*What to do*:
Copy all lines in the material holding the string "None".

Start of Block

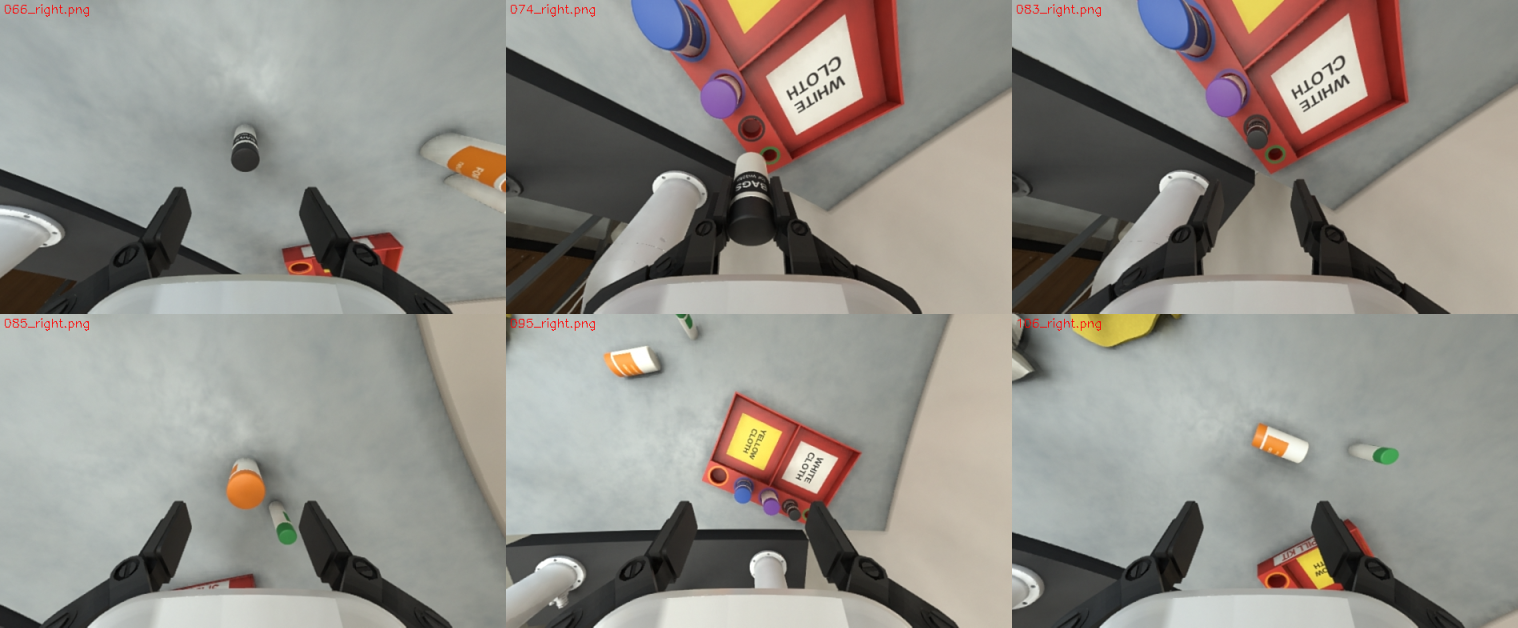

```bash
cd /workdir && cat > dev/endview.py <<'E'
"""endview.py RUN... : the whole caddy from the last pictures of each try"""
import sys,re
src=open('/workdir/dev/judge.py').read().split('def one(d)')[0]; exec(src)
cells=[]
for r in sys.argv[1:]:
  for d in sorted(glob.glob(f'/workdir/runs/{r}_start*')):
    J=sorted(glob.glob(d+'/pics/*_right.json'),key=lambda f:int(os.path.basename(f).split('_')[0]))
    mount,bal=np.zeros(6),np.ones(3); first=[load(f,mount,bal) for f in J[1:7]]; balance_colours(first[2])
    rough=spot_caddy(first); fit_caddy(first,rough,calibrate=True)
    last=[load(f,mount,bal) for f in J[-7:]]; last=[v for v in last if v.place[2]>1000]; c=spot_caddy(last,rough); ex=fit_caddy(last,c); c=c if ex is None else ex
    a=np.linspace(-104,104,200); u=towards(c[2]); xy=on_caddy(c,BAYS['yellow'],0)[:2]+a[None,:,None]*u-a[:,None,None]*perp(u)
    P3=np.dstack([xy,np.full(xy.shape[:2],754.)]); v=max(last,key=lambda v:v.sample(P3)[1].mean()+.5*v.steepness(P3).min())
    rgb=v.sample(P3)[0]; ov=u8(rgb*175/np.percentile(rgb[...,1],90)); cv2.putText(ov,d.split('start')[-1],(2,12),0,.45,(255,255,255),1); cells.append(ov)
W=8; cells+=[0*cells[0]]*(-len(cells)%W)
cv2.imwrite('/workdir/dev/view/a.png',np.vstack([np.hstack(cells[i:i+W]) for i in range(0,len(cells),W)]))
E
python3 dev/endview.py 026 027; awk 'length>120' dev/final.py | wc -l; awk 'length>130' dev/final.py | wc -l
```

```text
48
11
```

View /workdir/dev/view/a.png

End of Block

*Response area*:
    last=[load(f,mount,bal) for f in J[-7:]]; last=[v for v in last if v.place[2]>1000]; c=spot_caddy(last,rough); ex=fit_caddy(last,c); c=c if ex is None else ex
    a=np.linspace(-104,104,200); u=towards(c[2]); xy=on_caddy(c,BAYS['yellow'],0)[:2]+a[None,:,None]*u-a[:,None,None]*perp(u)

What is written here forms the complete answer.